His daughter, Lualdi Matthews who also works for the education department, filmed the procession, while his other daughter, journalist Vauldi Carelse, tweeted a moving tribute to her father.
“Today, a brass band and the community walked my dad home from school…” she tweeted.
“His leadership is defined by doing things quietly in the background, he didn’t need praise or recognition,” she wrote.
“Even he has been stunned by the overwhelming gratitude displayed this week – his last week. My mom tells of all the kids he has helped who come over to her to say thanks.
‘I’m about to burst, I’m so proud’
“Watching this made my eyes start leaking. I’m about to burst, I’m so proud. Proud of a father who raised me and many others. This from my mom: ‘Ons harte het gebars en bloed trane het gevloei [Our hears were bursting and we cried our eyes out]’.
“I remember my dad coming home from school one afternoon – bleeding. He was stabbed in his hand by a drug dealer trying to sell to his learners. The tears and outpouring of gratitude make sense, this man protected his school.”
In a second video of their father’s “walk to freedom”, Carelse’s wife, Zabeth, is hugged at their front gate, and the tears continue flowing for the principal who made it his life’s work to help the children and community realise their full potential.
Carelse has been at the school for 38 years, starting out as a teacher, being promoted to head of department and eventually principal.

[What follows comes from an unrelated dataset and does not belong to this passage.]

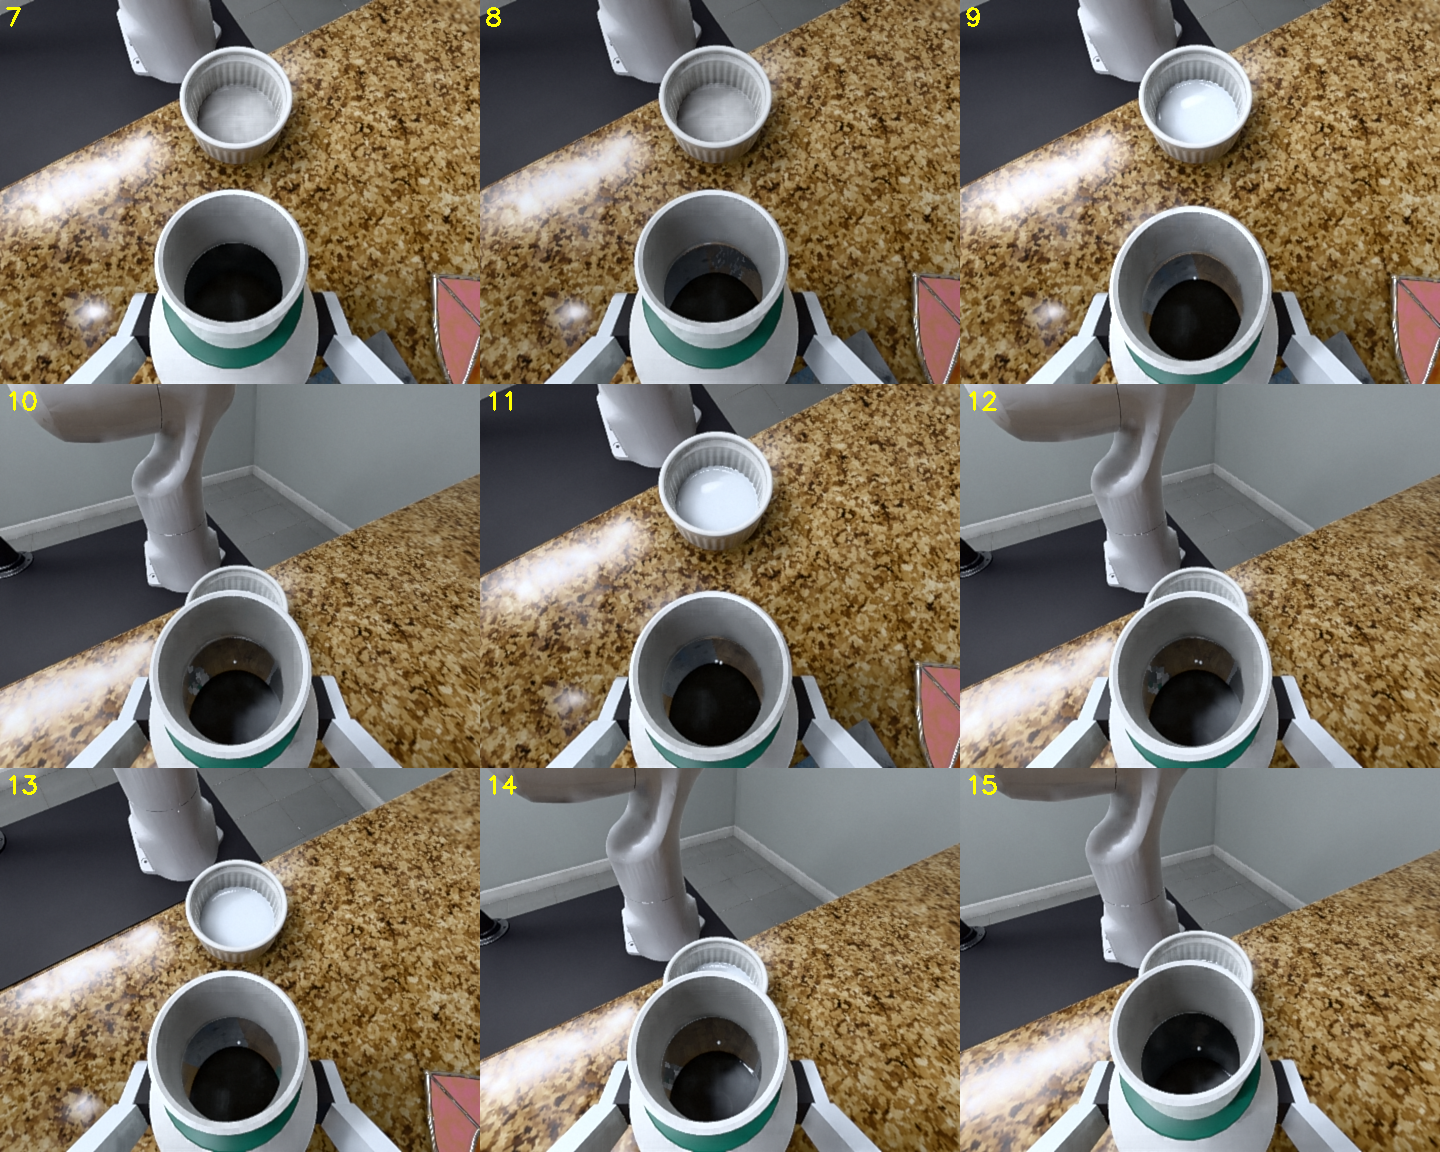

It is a quintile 3 section 21 school which means it serves a community grappling with difficult socio-economic conditions, so the school stretches what little income it gets.
Carelse’s firm belief that you “lead from the middle” to be with people, and “from behind” to push people to be their best, has carried him through his career.
“They are spread all over the world,” he says of the pupils who attended the school.
‘I think I started a little too late…’
One contacted him from abroad to tell him he had seen the video.
“I am struggling now, to be honest with you. I think I started a little too late to detach myself from the school situation,” he says wistfully of his love for the school, pupils, and new generations of teachers who are taking the baton.
He speaks fondly of his past pupils, and the generations who were shaped at the school as well as the responsibility of school staff to be their best.
“You are working with the most precious part of the body – the mind of a child,” says Carelse.
He explains it is tradition at the school to accompany retiring staff home. Two weeks ago, his personal assistant, Moira Gerwel, was taken home in a hooting convoy when she too retired.
“I am very privileged because I lived my life in the community”
He knew something was up last Friday because people were asking him innocently how he was getting home, but he did not expect such a large procession with musicians from the school and suburb playing for him.
“I am very privileged because I lived my life in the community,” he says.
His initial studies and training focused on art, but he quickly trained himself to teach all the subjects at school, switching from language to science with ease.
“As adults, we are given the honourable and central responsibility to take a child to his or her full potential.”
To do this, Carelse could not ignore the tribulations of pupils.
When he got paid, he would buy spare stationery and school uniforms which he kept in his office.
‘Give this to your mom, she will know what to do’
When he saw a child needed socks or a pen, he would call them in discreetly to not embarrass them, and quietly put it in their backpack with the parting words: “Give this to your mom, she will know what to do.”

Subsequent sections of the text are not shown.